The consumption during the day is a bit high and is mainly due to the relay. This is partially ok since the panel is charging the battery during the day but still this is not the best in terms of efficiency of the whole package. During the night it is crucial that the power consumption of the control circuit be low since you want the battery to last as long as possible and spend its energy to power the load.

Operational notes

I would suggest not to fiddle around too much with the potentiometers before testing the working of the circuit. The circuit is designed to work with both the potentiometers in their middle position. When first assemblying the circuit, please make sure that the potentiometers are as in figure. Then you can try tweaking the potentiometers around.

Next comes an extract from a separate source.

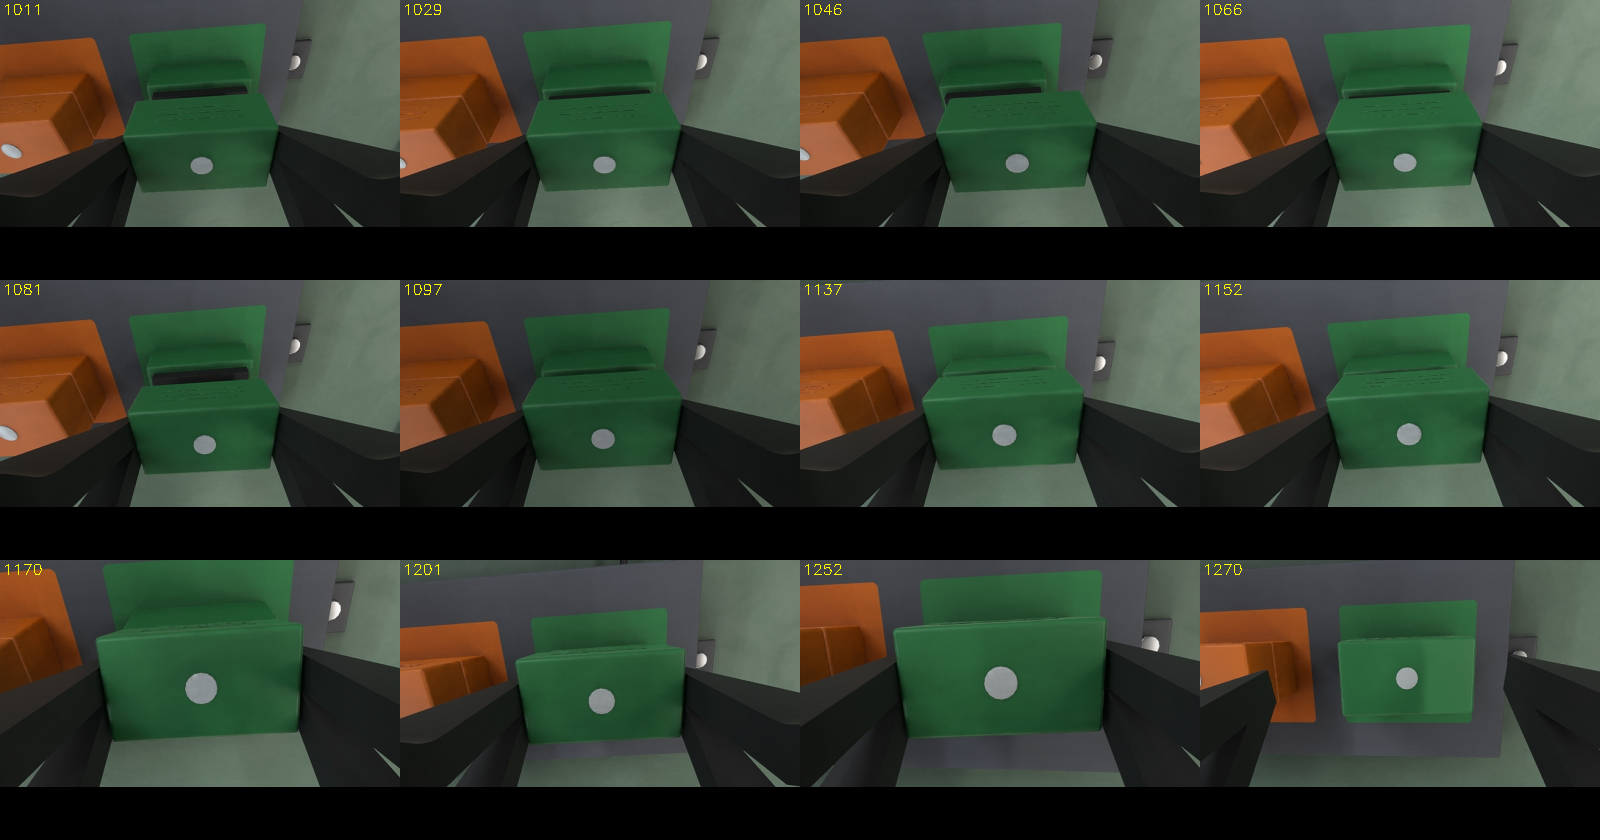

You can use the device to control 12 V loads other than lights.

Future improvements

There are a couple of improvements I’d like to make in the future, namely

  1. Replace the relay with a transistor to save power during the day.
  2. Add a “battery save” feature that disconnects the load when the battery is discharged and disconnects the solar panel when the battery is fully charged.

How can I build this?

You can find the LTSpice simulation, the Eagle schematic and PCB here. If you want to build this project you simply need to:

  1. Make the gerber files from Eagle.
  2. Send them to your PCB manufacturer.
  3. Buy and then solder the components.

Conclusions

The conclusions I drew from the making of this project can be summarised as below

  1. Hardware projects require time and patience. But they are worth it in the end. If you break a part you need to wait at least 3-4 days to get the replacement.
  2. Spare parts available on the shelf which are not the exact match may work too for a quick test.
  3. Circuit behaviour can be simulated to a very fine degree but the practice is always the final test.
  4. Do not overkill using parts that are not needed. In my example, the relay is overkill, an NPN transistor would have suffice and even improved the power consumption of the board. Lesson learned.
  5. Always double check the footprint of components with the actual thing if you can. Trust datasheets but double check crucial things.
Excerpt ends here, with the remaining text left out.